VATICAN CITY, DEC. 2, 2004 (Zenit.org).- John Paul II appealed for the implementation of freedom and the promotion of reconciliation, when he met in audience President Theodore Obiang Nguema of Equatorial Guinea.
The Pope said that in Equatorial Guinea “the Church, along with evangelization, develops with the means available a generous work of education, health and the promotion of the most disabled.”
“Inspired by the Gospel, she wishes only to serve the promotion of the dignity of man, in an appropriate climate of freedom, collaboration, reconciliation, understanding and respect, which makes possible the peaceful and fruitful fulfillment of her spiritual and humanitarian mission,” the Holy Father added.
John Paul II hoped that President Nguema’s visit to the Vatican today would “contribute to an understanding and to cordial and serene relations between the public authorities and the Christian community, which will benefit all the citizens in their yearnings to improve their conditions of life, in such a way that they will be able to fulfill themselves as persons and as children of God.”

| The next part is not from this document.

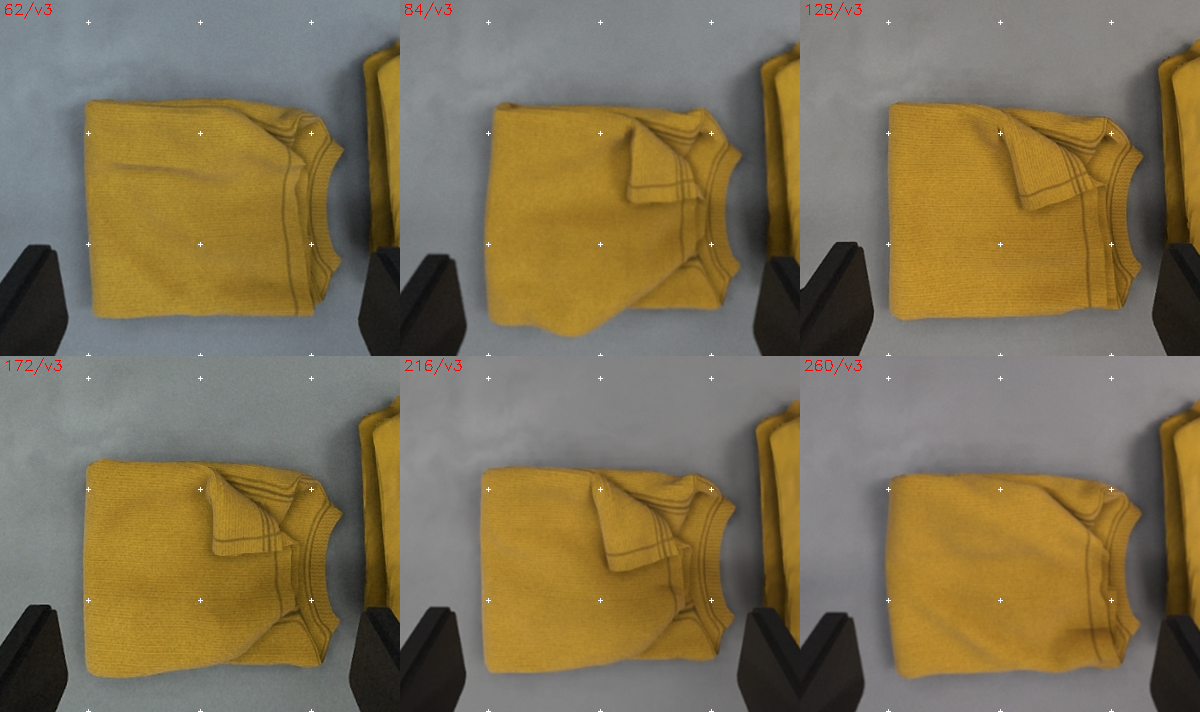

The Pope, who visited Equatorial Guinea in 1982, expressed his “best wishes to all the Guinean people and invoked upon them abundant divine blessings that will encourage them in their hopes and legitimate aspirations.”
Although nominally a constitutional democracy since 1991, the 1996 and 2002 presidential elections, as well as the 1999 legislative elections in Equatorial Guinea, were widely seen as being flawed.
Despite the country’s economic windfall from oil production, resulting in a massive increase in government revenue in recent years, there have been few improvements in the country’s living standards.
Nguema’s visit took place a week after a trial, held in the capital, Malabo, sentenced several people found guilty of launching an attempted coup against the president last March.
About 94% of Equatorial Guinea’s 523,000 inhabitants are Catholics.